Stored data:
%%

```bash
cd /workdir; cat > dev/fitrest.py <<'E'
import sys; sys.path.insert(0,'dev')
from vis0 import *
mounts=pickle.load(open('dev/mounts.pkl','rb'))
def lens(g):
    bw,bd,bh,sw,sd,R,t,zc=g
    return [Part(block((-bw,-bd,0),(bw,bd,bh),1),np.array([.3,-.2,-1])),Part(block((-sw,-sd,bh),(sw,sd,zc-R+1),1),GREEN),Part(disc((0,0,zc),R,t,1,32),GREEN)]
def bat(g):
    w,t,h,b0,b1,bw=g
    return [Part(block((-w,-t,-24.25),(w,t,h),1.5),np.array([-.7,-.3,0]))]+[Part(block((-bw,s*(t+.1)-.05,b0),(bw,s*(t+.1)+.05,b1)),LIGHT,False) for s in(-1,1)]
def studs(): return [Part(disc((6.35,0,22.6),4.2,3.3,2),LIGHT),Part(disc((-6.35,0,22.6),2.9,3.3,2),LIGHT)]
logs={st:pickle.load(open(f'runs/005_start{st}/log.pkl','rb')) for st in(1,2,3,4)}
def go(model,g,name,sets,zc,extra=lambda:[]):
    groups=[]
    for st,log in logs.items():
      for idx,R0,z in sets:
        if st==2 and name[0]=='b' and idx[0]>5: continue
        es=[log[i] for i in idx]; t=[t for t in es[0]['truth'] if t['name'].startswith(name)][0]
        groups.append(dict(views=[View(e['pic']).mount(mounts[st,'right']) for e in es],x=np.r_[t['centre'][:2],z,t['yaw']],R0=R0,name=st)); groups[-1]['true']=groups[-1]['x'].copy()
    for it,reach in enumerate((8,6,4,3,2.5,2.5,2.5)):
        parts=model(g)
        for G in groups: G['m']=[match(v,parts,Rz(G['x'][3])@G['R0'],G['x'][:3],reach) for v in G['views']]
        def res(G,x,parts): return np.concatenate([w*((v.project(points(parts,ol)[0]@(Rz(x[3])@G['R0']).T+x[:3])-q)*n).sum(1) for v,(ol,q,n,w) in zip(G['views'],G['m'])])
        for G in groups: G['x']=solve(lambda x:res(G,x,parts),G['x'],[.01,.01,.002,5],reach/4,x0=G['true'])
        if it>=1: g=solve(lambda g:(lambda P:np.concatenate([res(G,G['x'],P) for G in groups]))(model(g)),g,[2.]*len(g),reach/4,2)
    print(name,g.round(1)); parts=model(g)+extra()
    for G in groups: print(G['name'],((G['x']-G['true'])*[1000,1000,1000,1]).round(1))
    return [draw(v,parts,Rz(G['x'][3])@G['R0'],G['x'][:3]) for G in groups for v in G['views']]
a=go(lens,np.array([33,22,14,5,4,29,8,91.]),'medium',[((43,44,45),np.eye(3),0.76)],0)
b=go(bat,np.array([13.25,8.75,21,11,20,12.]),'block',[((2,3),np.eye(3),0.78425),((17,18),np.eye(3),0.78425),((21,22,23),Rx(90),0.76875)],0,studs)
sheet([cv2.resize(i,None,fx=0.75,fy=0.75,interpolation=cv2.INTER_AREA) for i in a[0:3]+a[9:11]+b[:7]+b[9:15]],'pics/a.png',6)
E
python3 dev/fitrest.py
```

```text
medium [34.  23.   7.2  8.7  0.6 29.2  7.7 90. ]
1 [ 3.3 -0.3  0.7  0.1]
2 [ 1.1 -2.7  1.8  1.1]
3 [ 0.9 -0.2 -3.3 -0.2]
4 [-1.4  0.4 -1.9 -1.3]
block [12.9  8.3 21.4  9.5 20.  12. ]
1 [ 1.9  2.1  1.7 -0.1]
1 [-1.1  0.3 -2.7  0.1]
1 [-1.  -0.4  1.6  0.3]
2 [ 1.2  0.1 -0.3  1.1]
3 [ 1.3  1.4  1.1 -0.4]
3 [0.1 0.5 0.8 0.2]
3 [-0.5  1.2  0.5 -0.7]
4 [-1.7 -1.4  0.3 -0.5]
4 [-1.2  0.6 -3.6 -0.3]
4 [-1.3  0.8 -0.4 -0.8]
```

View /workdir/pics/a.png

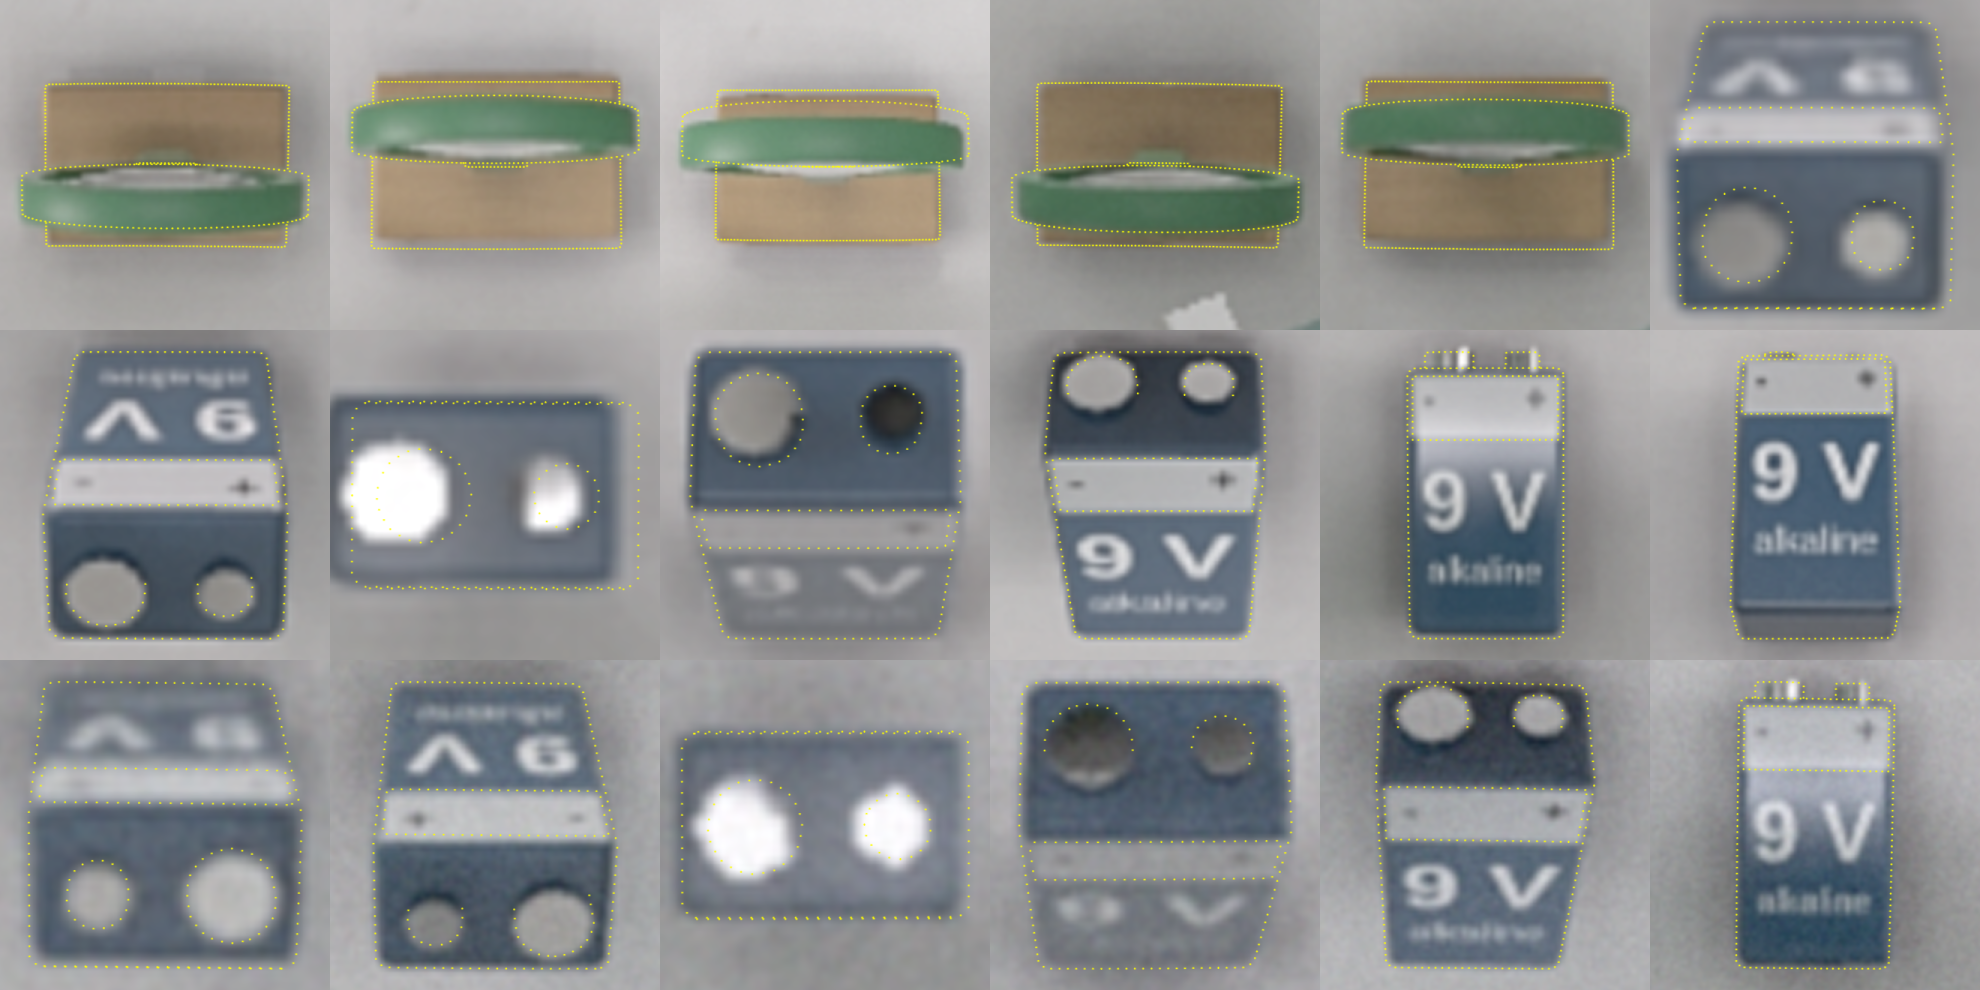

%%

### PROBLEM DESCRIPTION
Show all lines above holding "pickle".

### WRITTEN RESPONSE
mounts=pickle.load(open('dev/mounts.pkl','rb'))
logs={st:pickle.load(open(f'runs/005_start{st}/log.pkl','rb')) for st in(1,2,3,4)}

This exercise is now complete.